I turned to the girl. She wasn’t making a sound and I feared she was dead, but when I pulled the body off her, she sat up. Her gonna was shredded, with the skirt torn off at her waist. She was covered with blood and other substances, and the condottiere had cut a deep crosslike mark into her thigh. She turned her agonized, tearstained face to me, and I could see that she was only about twelve or thirteen, in that middling age between childhood and youth, though her face already showed the breathtaking woman she would become. It was heart-shaped and delicately sculpted, with high cheekbones, large golden-flecked eyes bright with terror, and a wide pink-lipped mouth open in a silent scream. She seized the dagger from the hand of the headless soldier. I knew she meant to hurt herself. I grabbed it from her.

“Let me die,” she whimpered, and the anguish in her voice couldn’t hide its husky melody.

“No, no!” I told her. “You have to live. You will live. It seems like the end of everything, but it’s not. You’ll survive.”

“I’m not worthy of living. I’m nothing now,” she wept.

“Stop it,” I said sternly. “You’re alive, and plenty of people won’t be after today. Your town will need you. Your family will need you. You have to help them.” I looked around for the remains of her skirt, found it, and tore some long strips out of the fabric. “Your wound is deep, but not dangerously so. I’ll bind it. Watch for infection over the next few days.”

“How can there be days after today?” she cried.

“There just will be; time goes on,” I said. I looked at her carefully. “You go hide. I’ve got to see if there are other children I can help.”

“Aren’t you one of the condottieri?” she whispered. I shook my head. She said, “Other children, you’re right, they’ll need help, I’ll go with you to help them….”

“No! Hide! You can’t help anyone right now, and if you don’t hide, you’ll get hurt again. Hide in an alley or gutter, not in a building that can be torched.” I was done tearing strips of cloth and I took a deep breath and made my hands very gentle as I laid them on her leg. I closed my eyes and felt myself soften, hoping to invoke it, letting myself surrender to my pity for this child, and it started: the consolamentum, the sweet warm flow like clean water through my heart and out my arms. The girl quieted, stopped crying. When the consolamentum ended, I wrapped her leg. “This may hurt, but it’ll stop the bleeding.”

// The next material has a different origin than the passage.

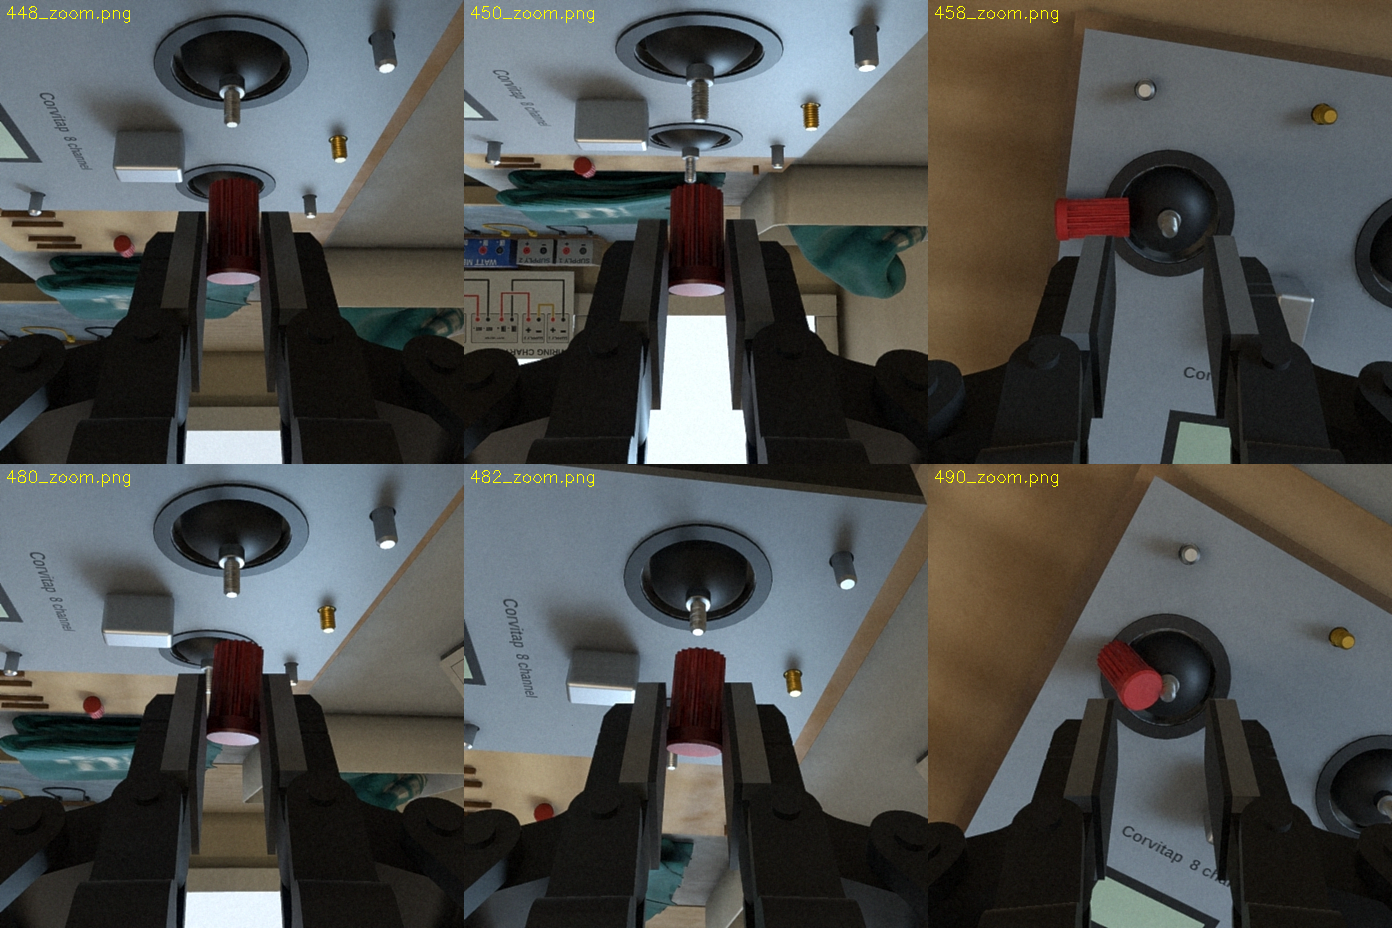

“They killed my father,” she said softly. “They were laughing. He was lying on the floor with his eyes so empty. I have no other family. There’s no one to give me a dowry, so I’ll never marry, and what man would want me now anyway? I’m damaged, soiled. I’m nothing now.”

“You can’t think that way,” I said hoarsely, tightening one of the cloth strips. I was sickened again by the cruelty with which grown men could treat a child.

“My life doesn’t mean anything, with no parents, and now like this, and it hurt so bad, what they did to me!” She scrunched her narrow shoulders together and cradled her head in her arms. She had a thick mass of soft dark hair, but as she turned her head and sunlight caught her hair, I saw that it wasn’t black at all. Her hair was a variegated chestnut color, tousled through with rich red, umber, black, and even gold strands. I’d never seen anything like it.

“Your life can mean anything you want it to,” I said fiercely. “You are not what has been done to you, you’re more than that! There’ll be work here in Volterra, rebuilding the city. Helping other children and women. Concentrate on that, on helping them. That will get you through!” She nodded, but her face was so waxy and bruised with pain that I didn’t know if she heard me. I was done wrapping the wound and I leaned back. “Hide somewhere safe—you know the good hiding places, children always do—don’t come out for any reason until you hear the condottieri marching out of Volterra!” She scrabbled up onto her hands and knees and then up onto her feet. She swayed, looked down, and covered her nudity with her hands. I stripped off my blue lucco and gave it to her, and she slipped the tunic on over her head.